Kinetochore and ionomic adaptation to whole-genome duplication in Cochlearia shows evolutionary convergence in three autopolyploids

• Authors: BRAY Sian M; HAMALA Tuomas; ZHOU Min; BUSOMS Silvia; FISCHER Sina; DESJARDINS Stuart D; MALÍK MANDÁKOVÁ Terezie; MOORE Chris; MATHERS Thomas C; COWAN Laura; MONNAHAN Patrick; KOCH Jordan; WOLF Eva M; LYSÁK Martin; KOLAR Filip; HIGGINS James D; KOCH Marcus A; YANT Levi
• Year of publication: 2024
• Type: Article in Periodical
• Magazine / Source: Cell Reports
• MU Faculty or unit: Central European Institute of Technology
• web: https://www.sciencedirect.com/science/article/pii/S2211124724009057?via%3Dihub
• Doi: http://dx.doi.org/10.1016/j.celrep.2024.114576
• Description: Whole-genome duplication (WGD) occurs in all kingdoms and impacts speciation, domestication, and cancer outcome.
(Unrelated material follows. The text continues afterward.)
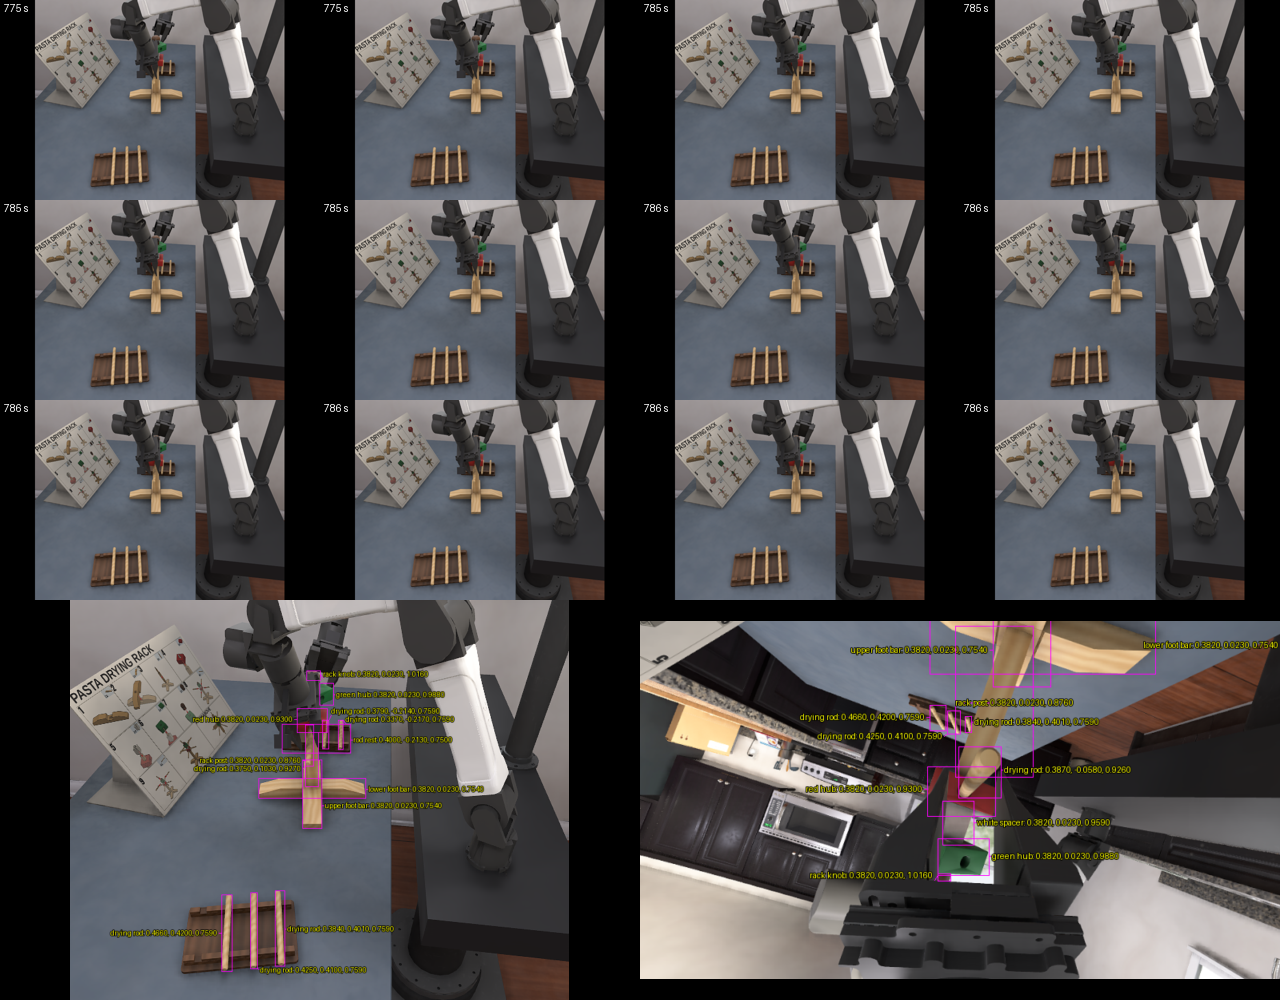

However, doubled DNA management can be challenging for nascent polyploids. The study of within-species polyploidy (autopolyploidy) permits focus on this DNA management aspect, decoupling it from the confounding effects of hybridization (in allopolyploid hybrids). How is autopolyploidy tolerated, and how do young polyploids stabilize? Here, we introduce a powerful model to address this: the genus Cochlearia, which has experienced many polyploidization events. We assess meiosis and other polyploidrelevant phenotypes, generate a chromosome-scale genome, and sequence 113 individuals from 33 ploidy-contrasting populations. We detect an obvious autopolyploidy-associated selection signal at kinetochore components and ion transporters. Modeling the selected alleles, we detail evidence of the kinetochore complex mediating adaptation to polyploidy. We compare candidates in independent autopolyploids across three genera separated by 40 million years, highlighting a common function at the process and gene levels, indicating evolutionary flexibility in response to polyploidy.